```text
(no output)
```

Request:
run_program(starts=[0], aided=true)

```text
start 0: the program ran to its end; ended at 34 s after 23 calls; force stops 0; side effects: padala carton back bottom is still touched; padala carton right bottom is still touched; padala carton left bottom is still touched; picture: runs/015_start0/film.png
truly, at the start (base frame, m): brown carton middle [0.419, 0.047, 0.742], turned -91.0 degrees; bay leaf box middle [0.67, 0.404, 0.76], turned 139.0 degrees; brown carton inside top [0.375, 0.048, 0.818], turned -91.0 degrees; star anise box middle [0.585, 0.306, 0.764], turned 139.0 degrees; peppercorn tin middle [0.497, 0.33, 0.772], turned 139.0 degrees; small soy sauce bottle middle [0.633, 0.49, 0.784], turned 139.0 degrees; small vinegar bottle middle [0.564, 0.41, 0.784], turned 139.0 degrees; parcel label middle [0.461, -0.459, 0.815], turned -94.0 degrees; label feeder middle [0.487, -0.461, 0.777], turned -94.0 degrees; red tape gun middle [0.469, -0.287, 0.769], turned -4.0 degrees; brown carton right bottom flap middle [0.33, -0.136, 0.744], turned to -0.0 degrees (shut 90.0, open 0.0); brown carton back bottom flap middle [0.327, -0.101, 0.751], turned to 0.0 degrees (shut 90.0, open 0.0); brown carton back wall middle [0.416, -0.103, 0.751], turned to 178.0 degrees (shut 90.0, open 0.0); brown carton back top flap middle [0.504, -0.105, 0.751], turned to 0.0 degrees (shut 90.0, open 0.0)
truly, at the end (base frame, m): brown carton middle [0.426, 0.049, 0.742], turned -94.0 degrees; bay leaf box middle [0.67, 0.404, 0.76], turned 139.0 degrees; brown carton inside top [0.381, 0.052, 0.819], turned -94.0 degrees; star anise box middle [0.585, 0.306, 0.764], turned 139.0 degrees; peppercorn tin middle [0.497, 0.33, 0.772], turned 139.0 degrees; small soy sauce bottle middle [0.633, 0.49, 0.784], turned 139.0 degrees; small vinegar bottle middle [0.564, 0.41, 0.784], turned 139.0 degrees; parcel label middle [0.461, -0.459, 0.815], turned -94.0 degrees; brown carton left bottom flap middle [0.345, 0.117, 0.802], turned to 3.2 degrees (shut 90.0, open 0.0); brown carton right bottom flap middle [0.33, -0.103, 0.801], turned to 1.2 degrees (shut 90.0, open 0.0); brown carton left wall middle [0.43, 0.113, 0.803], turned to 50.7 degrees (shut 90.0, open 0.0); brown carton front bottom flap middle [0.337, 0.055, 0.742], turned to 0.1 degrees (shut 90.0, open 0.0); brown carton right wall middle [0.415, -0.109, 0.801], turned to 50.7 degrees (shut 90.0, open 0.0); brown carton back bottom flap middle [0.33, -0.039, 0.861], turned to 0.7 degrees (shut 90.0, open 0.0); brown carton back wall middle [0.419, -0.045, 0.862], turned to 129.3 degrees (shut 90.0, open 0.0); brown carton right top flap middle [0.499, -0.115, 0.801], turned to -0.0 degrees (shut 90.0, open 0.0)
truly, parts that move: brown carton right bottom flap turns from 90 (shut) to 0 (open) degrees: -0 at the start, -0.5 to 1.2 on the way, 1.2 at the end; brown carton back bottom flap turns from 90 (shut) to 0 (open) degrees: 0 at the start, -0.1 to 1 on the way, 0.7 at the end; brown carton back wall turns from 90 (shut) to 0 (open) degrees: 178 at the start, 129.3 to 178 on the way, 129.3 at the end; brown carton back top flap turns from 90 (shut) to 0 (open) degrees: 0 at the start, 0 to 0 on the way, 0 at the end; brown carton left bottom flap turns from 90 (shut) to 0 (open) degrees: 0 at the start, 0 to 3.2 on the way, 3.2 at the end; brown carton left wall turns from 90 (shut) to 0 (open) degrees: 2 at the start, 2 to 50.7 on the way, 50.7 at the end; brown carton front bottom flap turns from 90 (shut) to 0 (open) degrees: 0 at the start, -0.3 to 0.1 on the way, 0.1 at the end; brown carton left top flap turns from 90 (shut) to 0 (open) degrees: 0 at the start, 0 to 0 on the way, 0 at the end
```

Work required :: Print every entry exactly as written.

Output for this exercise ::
```text
(no output)
```

Request:
run_program(starts=[0], aided=true)

```text
start 0: the program ran to its end; ended at 34 s after 23 calls; force stops 0; side effects: padala carton back bottom is still touched; padala carton right bottom is still touched; padala carton left bottom is still touched; picture: runs/015_start0/film.png
truly, at the start (base frame, m): brown carton middle [0.419, 0.047, 0.742], turned -91.0 degrees; bay leaf box middle [0.67, 0.404, 0.76], turned 139.0 degrees; brown carton inside top [0.375, 0.048, 0.818], turned -91.0 degrees; star anise box middle [0.585, 0.306, 0.764], turned 139.0 degrees; peppercorn tin middle [0.497, 0.33, 0.772], turned 139.0 degrees; small soy sauce bottle middle [0.633, 0.49, 0.784], turned 139.0 degrees; small vinegar bottle middle [0.564, 0.41, 0.784], turned 139.0 degrees; parcel label middle [0.461, -0.459, 0.815], turned -94.0 degrees; label feeder middle [0.487, -0.461, 0.777], turned -94.0 degrees; red tape gun middle [0.469, -0.287, 0.769], turned -4.0 degrees; brown carton right bottom flap middle [0.33, -0.136, 0.744], turned to -0.0 degrees (shut 90.0, open 0.0); brown carton back bottom flap middle [0.327, -0.101, 0.751], turned to 0.0 degrees (shut 90.0, open 0.0); brown carton back wall middle [0.416, -0.103, 0.751], turned to 178.0 degrees (shut 90.0, open 0.0); brown carton back top flap middle [0.504, -0.105, 0.751], turned to 0.0 degrees (shut 90.0, open 0.0)
truly, at the end (base frame, m): brown carton middle [0.426, 0.049, 0.742], turned -94.0 degrees; bay leaf box middle [0.67, 0.404, 0.76], turned 139.0 degrees; brown carton inside top [0.381, 0.052, 0.819], turned -94.0 degrees; star anise box middle [0.585, 0.306, 0.764], turned 139.0 degrees; peppercorn tin middle [0.497, 0.33, 0.772], turned 139.0 degrees; small soy sauce bottle middle [0.633, 0.49, 0.784], turned 139.0 degrees; small vinegar bottle middle [0.564, 0.41, 0.784], turned 139.0 degrees; parcel label middle [0.461, -0.459, 0.815], turned -94.0 degrees; brown carton left bottom flap middle [0.345, 0.117, 0.802], turned to 3.2 degrees (shut 90.0, open 0.0); brown carton right bottom flap middle [0.33, -0.103, 0.801], turned to 1.2 degrees (shut 90.0, open 0.0); brown carton left wall middle [0.43, 0.113, 0.803], turned to 50.7 degrees (shut 90.0, open 0.0); brown carton front bottom flap middle [0.337, 0.055, 0.742], turned to 0.1 degrees (shut 90.0, open 0.0); brown carton right wall middle [0.415, -0.109, 0.801], turned to 50.7 degrees (shut 90.0, open 0.0); brown carton back bottom flap middle [0.33, -0.039, 0.861], turned to 0.7 degrees (shut 90.0, open 0.0); brown carton back wall middle [0.419, -0.045, 0.862], turned to 129.3 degrees (shut 90.0, open 0.0); brown carton right top flap middle [0.499, -0.115, 0.801], turned to -0.0 degrees (shut 90.0, open 0.0)
truly, parts that move: brown carton right bottom flap turns from 90 (shut) to 0 (open) degrees: -0 at the start, -0.5 to 1.2 on the way, 1.2 at the end; brown carton back bottom flap turns from 90 (shut) to 0 (open) degrees: 0 at the start, -0.1 to 1 on the way, 0.7 at the end; brown carton back wall turns from 90 (shut) to 0 (open) degrees: 178 at the start, 129.3 to 178 on the way, 129.3 at the end; brown carton back top flap turns from 90 (shut) to 0 (open) degrees: 0 at the start, 0 to 0 on the way, 0 at the end; brown carton left bottom flap turns from 90 (shut) to 0 (open) degrees: 0 at the start, 0 to 3.2 on the way, 3.2 at the end; brown carton left wall turns from 90 (shut) to 0 (open) degrees: 2 at the start, 2 to 50.7 on the way, 50.7 at the end; brown carton front bottom flap turns from 90 (shut) to 0 (open) degrees: 0 at the start, -0.3 to 0.1 on the way, 0.1 at the end; brown carton left top flap turns from 90 (shut) to 0 (open) degrees: 0 at the start, 0 to 0 on the way, 0 at the end
```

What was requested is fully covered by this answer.